Maybe the eeriest thing about the hours after the Game 5 closeout was the confidence radiating from Raps fans, particularly the extremely online ones. No picking of minor nits after the win, no fear-mongering over the Raptors’ next opponent, no existential dread, whatsoever. The mood was downright sanguine, with a twinge of emergent arrogance woven in.

Beating the Magic so amply freed people to believe in what these Raptors have been selling since Day 1. It erased the fear of being told the same old story of spring basketball in Toronto.

What Raptors fans are about to experience is the payoff of long-term fandom. Sure rings are the concrete success markers everyone’s ultimately after, but the point of fandom can’t simply be boiled down to titles. That’s a surefire way to be sad, perhaps for a lifetime. What teams are really in the business of selling, and what fans crave most, is belief. Not the artificial kind that’s baked into every team’s supporters locally. Every run-of-the-mill good team has that. Shit, Jazz fans can still barely comprehend that their ideal shot spectrum earned them a five-game first round loss.

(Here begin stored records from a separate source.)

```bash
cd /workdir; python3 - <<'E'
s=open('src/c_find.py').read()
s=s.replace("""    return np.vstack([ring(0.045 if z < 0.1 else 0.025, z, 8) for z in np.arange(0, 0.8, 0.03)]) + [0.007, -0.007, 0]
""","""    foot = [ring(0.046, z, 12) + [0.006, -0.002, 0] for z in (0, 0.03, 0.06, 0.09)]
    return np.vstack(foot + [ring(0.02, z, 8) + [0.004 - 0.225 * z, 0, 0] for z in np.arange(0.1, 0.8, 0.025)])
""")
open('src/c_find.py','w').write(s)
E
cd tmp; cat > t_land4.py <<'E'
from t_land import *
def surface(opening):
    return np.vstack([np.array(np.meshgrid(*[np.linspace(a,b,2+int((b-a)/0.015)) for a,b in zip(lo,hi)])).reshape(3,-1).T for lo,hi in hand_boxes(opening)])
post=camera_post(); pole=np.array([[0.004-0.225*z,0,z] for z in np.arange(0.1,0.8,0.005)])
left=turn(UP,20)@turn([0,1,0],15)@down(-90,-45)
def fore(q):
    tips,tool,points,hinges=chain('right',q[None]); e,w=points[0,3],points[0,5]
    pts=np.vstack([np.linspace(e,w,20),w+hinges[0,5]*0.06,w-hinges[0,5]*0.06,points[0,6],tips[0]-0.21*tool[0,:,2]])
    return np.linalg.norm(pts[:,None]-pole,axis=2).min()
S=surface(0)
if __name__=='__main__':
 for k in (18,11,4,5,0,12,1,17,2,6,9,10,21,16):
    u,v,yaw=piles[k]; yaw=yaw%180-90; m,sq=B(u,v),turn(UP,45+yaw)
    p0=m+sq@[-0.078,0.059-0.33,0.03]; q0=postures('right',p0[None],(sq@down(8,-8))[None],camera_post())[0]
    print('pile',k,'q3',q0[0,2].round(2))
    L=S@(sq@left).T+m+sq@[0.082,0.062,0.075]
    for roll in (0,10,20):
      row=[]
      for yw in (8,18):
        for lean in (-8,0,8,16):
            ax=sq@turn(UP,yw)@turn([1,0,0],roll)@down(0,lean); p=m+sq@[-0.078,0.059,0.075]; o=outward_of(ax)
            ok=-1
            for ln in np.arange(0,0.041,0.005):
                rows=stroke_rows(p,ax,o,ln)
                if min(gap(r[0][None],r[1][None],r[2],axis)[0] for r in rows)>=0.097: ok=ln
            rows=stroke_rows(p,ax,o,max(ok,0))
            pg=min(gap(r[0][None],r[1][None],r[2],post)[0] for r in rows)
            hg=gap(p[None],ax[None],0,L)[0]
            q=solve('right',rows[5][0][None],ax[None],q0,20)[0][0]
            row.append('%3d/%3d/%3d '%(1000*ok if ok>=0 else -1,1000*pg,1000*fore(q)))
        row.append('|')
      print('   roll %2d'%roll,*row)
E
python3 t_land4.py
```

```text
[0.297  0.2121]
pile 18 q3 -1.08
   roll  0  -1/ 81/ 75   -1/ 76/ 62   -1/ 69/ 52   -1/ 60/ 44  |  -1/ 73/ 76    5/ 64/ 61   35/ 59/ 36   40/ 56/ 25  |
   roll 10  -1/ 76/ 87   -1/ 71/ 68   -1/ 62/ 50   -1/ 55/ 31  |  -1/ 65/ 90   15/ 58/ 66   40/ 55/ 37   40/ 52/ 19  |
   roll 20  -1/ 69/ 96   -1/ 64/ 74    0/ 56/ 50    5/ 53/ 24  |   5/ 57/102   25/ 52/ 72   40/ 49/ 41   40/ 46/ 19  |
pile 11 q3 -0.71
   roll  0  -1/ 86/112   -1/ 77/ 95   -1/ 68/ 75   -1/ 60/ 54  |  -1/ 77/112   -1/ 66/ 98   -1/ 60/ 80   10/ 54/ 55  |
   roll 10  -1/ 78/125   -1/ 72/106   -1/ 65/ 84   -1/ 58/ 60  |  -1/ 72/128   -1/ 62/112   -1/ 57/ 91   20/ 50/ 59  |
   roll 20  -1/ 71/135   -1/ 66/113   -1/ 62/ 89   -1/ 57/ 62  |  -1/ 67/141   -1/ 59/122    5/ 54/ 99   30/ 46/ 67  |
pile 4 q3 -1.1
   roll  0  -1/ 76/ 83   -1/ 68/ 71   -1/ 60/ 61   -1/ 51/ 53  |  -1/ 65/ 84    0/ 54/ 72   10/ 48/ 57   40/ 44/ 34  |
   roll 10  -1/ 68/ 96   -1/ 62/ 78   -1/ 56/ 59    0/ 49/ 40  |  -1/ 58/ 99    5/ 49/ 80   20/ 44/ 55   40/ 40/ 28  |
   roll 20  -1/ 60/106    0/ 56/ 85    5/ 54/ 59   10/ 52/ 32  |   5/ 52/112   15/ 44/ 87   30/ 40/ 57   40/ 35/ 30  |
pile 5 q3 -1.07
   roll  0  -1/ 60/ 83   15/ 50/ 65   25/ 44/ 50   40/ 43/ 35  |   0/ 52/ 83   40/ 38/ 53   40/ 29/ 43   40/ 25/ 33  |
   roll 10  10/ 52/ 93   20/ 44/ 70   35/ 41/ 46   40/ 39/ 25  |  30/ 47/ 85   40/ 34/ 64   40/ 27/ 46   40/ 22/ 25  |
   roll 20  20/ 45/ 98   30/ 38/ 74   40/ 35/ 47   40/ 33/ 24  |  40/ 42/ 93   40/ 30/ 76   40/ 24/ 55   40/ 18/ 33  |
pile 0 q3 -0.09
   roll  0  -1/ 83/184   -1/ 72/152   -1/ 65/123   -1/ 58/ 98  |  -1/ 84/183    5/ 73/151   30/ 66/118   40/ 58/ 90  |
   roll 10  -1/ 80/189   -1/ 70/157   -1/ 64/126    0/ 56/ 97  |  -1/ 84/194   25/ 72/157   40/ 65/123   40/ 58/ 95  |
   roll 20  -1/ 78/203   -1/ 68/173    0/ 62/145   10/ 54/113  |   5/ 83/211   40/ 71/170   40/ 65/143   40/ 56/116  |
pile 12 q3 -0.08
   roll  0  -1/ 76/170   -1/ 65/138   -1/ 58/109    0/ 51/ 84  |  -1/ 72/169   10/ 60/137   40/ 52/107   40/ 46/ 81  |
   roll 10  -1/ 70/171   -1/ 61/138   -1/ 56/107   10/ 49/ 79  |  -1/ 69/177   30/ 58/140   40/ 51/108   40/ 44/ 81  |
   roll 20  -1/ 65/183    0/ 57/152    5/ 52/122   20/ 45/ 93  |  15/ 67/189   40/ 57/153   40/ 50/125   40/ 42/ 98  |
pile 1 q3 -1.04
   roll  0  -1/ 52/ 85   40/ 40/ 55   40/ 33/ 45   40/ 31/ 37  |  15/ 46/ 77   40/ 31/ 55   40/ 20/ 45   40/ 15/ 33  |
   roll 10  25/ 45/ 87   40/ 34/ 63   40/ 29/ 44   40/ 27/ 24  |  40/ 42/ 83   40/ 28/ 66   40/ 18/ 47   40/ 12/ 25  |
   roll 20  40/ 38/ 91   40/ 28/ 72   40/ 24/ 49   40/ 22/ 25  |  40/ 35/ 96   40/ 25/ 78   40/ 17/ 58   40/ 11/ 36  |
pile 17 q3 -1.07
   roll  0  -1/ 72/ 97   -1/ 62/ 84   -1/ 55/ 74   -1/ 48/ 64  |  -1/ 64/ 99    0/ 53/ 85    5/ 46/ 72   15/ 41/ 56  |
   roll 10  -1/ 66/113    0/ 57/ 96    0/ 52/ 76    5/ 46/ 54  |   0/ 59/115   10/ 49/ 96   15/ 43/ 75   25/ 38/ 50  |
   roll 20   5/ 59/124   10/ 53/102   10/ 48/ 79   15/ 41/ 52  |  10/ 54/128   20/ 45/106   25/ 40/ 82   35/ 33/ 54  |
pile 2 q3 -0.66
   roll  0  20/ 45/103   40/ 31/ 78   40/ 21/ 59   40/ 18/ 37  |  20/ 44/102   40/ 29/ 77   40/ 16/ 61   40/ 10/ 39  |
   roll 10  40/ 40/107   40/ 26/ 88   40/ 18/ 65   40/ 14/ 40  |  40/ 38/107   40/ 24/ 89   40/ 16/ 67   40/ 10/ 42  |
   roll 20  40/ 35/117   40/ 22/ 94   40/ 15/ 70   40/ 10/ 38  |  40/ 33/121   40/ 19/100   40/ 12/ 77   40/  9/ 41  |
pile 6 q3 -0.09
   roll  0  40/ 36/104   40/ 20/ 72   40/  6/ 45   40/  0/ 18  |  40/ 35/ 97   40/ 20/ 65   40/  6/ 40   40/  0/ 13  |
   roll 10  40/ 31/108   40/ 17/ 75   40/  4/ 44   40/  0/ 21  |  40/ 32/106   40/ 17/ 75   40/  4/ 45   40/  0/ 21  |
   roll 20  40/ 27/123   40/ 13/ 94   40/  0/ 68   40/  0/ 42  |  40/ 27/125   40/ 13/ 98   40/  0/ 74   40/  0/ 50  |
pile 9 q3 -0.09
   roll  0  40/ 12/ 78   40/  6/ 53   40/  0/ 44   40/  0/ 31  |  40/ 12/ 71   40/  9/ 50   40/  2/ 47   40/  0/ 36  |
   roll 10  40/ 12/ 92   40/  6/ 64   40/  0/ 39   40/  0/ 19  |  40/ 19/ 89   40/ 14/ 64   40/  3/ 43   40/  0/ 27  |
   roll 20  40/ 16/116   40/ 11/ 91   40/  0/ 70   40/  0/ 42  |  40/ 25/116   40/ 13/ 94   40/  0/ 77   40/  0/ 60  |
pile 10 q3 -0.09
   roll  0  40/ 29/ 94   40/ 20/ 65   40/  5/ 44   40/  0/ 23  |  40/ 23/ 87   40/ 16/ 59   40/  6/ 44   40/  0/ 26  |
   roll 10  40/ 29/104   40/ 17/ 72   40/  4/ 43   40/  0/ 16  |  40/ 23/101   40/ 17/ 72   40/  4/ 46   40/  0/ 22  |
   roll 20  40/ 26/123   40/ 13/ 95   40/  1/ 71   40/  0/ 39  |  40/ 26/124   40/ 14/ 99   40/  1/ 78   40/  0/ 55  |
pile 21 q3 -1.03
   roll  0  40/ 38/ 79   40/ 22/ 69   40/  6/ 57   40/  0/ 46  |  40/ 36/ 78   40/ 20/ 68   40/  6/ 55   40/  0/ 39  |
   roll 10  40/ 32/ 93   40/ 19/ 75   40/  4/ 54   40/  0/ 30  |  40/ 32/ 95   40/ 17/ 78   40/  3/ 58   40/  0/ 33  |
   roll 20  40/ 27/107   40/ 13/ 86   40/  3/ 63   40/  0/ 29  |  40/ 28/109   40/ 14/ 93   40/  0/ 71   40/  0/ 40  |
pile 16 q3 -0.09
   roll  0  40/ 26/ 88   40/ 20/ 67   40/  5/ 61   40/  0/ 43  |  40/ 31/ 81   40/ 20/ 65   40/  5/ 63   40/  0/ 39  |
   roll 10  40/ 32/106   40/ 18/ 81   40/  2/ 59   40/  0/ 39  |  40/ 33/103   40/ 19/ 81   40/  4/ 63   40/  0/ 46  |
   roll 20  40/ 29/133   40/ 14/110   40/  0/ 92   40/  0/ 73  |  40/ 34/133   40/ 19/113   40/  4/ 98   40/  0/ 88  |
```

Earnest, widely-held belief in the ability of a team to be truly special, though? That’s the white whale, baby. And these Raptors have captured it.

For most other franchises with such high ambitions, dispatching the poor Magic might seem as mundane as taking out the trash. But the reservations in these parts can be stubborn. In fact, it speaks to the quality of the product the 2018-19 Raptors have been selling all along that a douchebag sweep of an over-matched team was all it took to wipe away most, if not all of the fan base’s ever-present worry.

Round one proved that these Raptors are no joke, that their season long pitch to be believed in was not in the name of a faulty product. All the anguish and disappointment is about to become worth it. For the first time, the Raptors are worthy of your unconstrained belief.